<
«… Ну, а потом Али-баба этот как встанет во весь свой рост о семи саженях, да-а ка-ак за-а-апоет дурным голосом: «За-ачем Герасим утопил сва-аё Муму?… Как там дальше?»»
«Было, — не стал спорить Очевидец, — а дальше так: «Ну что пла-ахого оно сдела-ал-о ему-у?..» Песня известная, волжская. Степана Разина сочинение, очень он по княжне убивался и какую суку ни увидит — ту и утопит, а Муму, она ж сука, да еще спаниель, господина Тургенева сочинение, его за эту книжку из России во Францию к господину Виардо выслали, а Разину и утес поставили, и памятник, и еще певицу его именем назвали…»
«Было, — подхватил Сивый Мерин, — а тот Али-баба, — говорят, он-то и был Герасим, только скрывал, чтобы тоже к виардовой матери не выслали, — идет себе по нашим улицам, орет дурным голосом, рояль под мышкой несет, играет на нем, словно гусли это какие, и медленно эдак прет в сторону трактира нашего, «Мозес и Пантелей», сам знаешь, семь звездочек трактир в память о том событии… и пять еще по рогам. Выпить хочет, мало ему коктейлю Молотова…»
«Было, — продолжил Очевидец, — а потом, как прошел он мимо трактира, лакированной спиной сверкнул да за угол свернул — ясно стало: он прямо на храм Дули Колобка посягает…»
«Было, — прошептал Сивый Мерин, — посягает… Ну ничего ему святого, как поднял колено — так во храме ворота и пали… А он ногу на них задрал, пометил, и ну по двору гарцевать на трех ногах…»
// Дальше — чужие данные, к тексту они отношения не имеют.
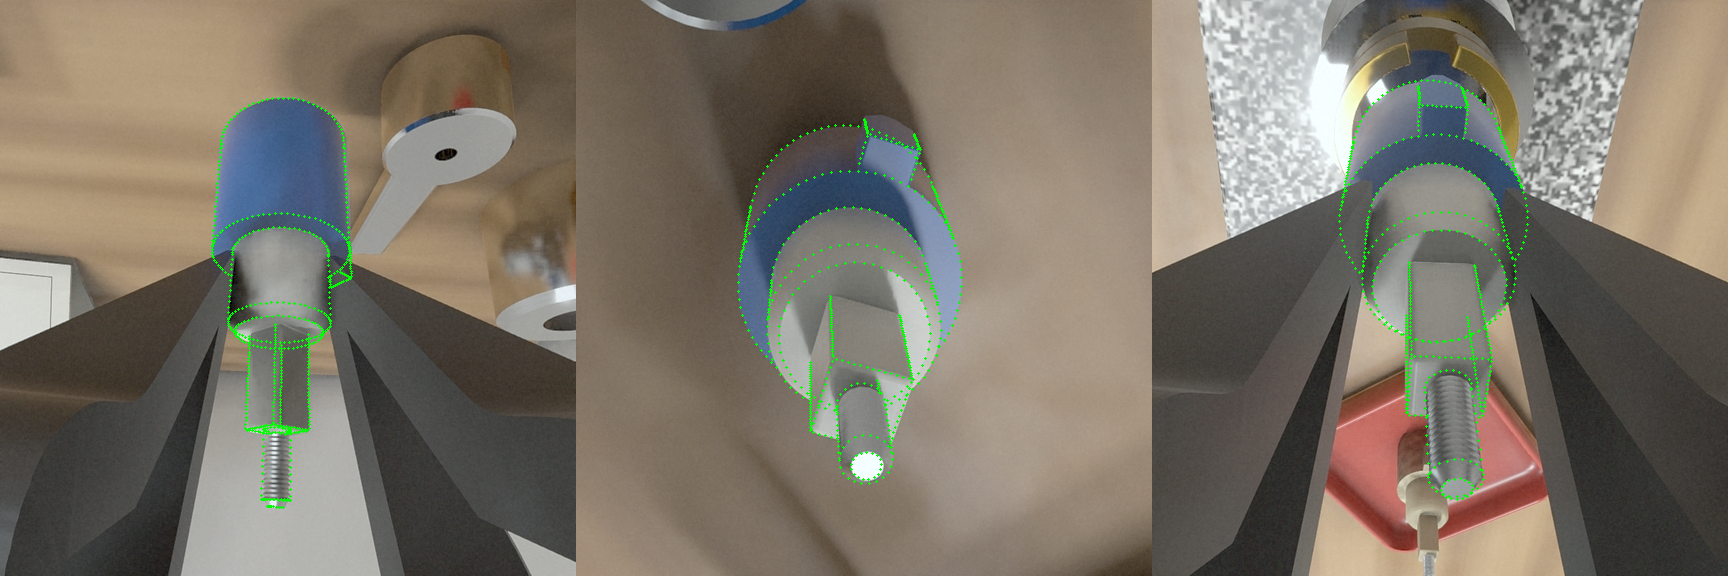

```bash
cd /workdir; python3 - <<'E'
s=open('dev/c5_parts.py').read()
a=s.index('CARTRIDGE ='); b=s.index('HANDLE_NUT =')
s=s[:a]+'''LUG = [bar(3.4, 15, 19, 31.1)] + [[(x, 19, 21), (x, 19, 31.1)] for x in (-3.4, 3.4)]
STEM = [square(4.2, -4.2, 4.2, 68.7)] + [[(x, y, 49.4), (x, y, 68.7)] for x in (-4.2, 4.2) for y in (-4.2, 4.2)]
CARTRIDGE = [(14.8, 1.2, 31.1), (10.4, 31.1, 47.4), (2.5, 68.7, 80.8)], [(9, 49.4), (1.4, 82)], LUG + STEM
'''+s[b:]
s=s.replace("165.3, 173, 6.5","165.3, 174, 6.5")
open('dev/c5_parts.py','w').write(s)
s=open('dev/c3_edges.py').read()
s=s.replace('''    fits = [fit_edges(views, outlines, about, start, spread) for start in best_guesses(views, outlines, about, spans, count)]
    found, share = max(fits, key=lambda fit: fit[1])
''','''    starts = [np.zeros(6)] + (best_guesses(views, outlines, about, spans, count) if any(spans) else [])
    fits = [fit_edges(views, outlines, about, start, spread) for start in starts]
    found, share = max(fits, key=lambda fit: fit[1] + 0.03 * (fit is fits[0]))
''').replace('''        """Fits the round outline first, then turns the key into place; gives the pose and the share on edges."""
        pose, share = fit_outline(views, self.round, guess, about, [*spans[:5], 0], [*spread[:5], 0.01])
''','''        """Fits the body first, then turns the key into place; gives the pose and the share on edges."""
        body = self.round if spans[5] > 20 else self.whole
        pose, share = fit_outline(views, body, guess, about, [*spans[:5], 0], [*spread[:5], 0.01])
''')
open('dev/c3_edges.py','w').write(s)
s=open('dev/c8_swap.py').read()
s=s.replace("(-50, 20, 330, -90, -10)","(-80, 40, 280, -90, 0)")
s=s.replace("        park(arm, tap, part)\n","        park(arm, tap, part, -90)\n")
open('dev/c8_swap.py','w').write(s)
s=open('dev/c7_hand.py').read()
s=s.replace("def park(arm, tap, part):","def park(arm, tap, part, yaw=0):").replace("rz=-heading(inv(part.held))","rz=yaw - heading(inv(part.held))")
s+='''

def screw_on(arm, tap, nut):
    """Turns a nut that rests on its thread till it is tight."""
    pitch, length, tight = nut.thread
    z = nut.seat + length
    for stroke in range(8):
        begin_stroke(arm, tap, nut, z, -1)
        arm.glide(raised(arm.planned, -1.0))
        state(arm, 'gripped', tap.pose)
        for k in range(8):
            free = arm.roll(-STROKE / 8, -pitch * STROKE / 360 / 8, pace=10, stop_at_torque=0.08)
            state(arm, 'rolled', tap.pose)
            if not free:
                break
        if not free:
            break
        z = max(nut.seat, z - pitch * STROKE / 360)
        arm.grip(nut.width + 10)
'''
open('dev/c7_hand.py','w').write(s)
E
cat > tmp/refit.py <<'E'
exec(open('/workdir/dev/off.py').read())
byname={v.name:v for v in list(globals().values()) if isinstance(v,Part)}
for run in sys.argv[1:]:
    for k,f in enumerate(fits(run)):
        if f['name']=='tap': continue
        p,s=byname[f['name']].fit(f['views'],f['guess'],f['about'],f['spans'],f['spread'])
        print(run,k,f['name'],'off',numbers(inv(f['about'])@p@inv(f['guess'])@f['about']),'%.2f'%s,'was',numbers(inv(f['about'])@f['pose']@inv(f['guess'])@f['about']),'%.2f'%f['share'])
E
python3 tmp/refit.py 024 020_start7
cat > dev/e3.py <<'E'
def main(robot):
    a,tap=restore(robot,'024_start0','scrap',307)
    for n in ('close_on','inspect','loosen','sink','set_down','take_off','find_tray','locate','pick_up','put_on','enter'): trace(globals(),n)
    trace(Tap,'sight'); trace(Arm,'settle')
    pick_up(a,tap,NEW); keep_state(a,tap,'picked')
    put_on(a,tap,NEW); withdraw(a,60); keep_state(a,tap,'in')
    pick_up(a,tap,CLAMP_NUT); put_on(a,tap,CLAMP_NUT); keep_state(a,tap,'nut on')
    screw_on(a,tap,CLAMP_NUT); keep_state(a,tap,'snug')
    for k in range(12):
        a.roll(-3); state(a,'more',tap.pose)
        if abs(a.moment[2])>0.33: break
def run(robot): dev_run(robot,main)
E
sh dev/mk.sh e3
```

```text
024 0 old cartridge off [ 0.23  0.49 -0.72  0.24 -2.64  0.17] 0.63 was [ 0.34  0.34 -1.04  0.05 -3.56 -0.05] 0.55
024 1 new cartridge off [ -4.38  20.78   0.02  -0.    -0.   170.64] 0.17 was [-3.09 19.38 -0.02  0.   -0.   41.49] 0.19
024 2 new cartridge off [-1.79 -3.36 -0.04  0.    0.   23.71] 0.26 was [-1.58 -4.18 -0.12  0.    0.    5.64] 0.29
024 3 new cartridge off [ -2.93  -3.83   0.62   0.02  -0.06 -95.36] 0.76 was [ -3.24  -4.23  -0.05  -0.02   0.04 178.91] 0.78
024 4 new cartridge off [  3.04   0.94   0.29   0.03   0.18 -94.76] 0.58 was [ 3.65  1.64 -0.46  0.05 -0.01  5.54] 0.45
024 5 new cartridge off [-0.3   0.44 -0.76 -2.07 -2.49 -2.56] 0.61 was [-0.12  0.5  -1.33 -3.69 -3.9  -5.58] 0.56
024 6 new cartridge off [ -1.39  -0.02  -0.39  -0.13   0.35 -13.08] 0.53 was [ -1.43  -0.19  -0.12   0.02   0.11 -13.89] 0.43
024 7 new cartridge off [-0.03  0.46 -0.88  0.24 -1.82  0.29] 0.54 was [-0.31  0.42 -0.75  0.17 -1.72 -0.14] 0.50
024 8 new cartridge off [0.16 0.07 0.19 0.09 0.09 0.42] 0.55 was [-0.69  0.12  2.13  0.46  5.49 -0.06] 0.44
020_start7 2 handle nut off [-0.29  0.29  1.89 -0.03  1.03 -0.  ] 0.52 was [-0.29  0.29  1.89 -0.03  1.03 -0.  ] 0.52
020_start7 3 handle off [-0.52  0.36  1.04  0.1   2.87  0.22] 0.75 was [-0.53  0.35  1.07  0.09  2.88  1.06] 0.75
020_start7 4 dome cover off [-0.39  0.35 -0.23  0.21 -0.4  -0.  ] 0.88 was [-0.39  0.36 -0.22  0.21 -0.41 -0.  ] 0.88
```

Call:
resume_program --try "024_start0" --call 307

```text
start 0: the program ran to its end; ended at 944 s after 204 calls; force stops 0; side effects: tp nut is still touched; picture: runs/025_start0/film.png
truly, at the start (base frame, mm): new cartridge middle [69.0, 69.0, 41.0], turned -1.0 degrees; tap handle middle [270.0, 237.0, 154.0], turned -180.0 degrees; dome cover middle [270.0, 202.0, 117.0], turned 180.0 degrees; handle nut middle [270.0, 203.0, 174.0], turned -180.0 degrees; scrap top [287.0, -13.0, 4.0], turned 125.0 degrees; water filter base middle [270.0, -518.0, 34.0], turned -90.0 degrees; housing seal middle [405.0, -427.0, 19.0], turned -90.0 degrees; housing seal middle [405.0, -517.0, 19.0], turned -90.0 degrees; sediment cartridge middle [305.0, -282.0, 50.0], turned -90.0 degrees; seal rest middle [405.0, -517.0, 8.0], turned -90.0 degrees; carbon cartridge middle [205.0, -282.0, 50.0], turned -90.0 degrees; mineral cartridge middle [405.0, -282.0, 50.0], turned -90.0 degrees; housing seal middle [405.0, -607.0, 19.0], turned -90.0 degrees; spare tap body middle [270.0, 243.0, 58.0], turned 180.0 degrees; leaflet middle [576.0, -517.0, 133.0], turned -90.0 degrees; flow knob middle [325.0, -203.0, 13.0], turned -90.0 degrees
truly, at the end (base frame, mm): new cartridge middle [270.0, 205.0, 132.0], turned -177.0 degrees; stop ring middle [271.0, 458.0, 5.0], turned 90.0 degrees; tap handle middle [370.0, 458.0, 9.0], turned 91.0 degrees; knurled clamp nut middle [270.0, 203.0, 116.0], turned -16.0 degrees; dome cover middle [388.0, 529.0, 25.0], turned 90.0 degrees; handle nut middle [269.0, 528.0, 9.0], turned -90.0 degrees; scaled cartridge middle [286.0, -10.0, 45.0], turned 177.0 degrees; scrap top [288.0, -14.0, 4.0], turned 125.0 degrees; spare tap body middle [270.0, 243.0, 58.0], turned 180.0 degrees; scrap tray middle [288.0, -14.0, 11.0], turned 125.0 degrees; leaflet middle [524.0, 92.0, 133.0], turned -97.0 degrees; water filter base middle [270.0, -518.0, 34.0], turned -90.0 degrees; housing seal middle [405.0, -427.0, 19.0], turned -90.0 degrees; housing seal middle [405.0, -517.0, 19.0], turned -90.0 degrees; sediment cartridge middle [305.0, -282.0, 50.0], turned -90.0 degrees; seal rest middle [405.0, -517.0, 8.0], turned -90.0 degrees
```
Здесь нам приходится расстаться с «Прением»: совершенно очевидно, что вышибить ворота молельни Варфоломей и вправду мог, а вот гарцевать по ее тесному двору на трех лакированных ногах (да еще «подковами прицокивая ЭДАК», как выражается в «Прении» Сивый Мерин, показывая, видимо — как это ЭДАК) наверняка не мог, ибо принадлежал к иному биологическому роду и виду. Видимо, здесь налицо древнерусская, иудейского происхождения легенда о китоврасе, он же кентавр, — а поскольку в тех же «Сказах» есть и «Сказ о закладе Богозаводска», который был произведен именно Китоврасом — окончательно не стоит выбрасывать и эту теорию. Кто знает, какие глубинные силы просыпаются в русской земле в ответ на проявление исконно богатырских сил иной (в данном случае киммерийской) силы? Хотя, к сожалению, оный «Сказ» повествует о закладе города ростовщику из Ломбардии, легендарному Джудео Окаянному, в другой же версии — процентщице-старушке Алёне Ивановне… но это уже совсем, совсем другая история, да и ближайший к Богозаводску ломбард спокон веков располагался в Вологде и работал только под кружева, не принимая даже золота и брильянтов.
Народные сказания неизменно повествуют чаще всего о напавшей на молельню дружине, армии, иногда о группе вооруженных богатырей, притом часто усиленных летучими подразделениями ниндзя и камикадзе — и лишь в «Прении Очевидца с Сивым Мерином» можно проследить отголосок истины — ибо штурмовал Варфоломей пресловутую молельню именно в одиночку. Ему и одному-то на узких древнерусских улицах было тесно, известняк крошился почем зря, хуже родного точильного камня — из которого сложен родной для Варфоломея Киммерион — про деревянные части говорить нечего, про несмысленную человечью биомассу тем более: все это лезло под ноги, толклось и мешало, — а в Варфоломее, взведенном стариной сицилийской мелодией из кинофильма «Крестный отец» и ее пронзительным русским текстом, уже проснулся берсерк. Хотя никаких теорий о том, что киммерийцы могли бы оказаться выходцами из Скандинавии, где этот вирус еще в средние века успешно расцвел, нет — но уж больно противен был уроженцу берегов вольного отца русских рек, Рифея, спертый дух кавелитской молельни. К тому же обострилось обоняние, и чуял Варфоломей, что пахнет тут — во-первых, всякой сволочью; во вторых, почему-то бобром; в третьих, родным братом Веденеем.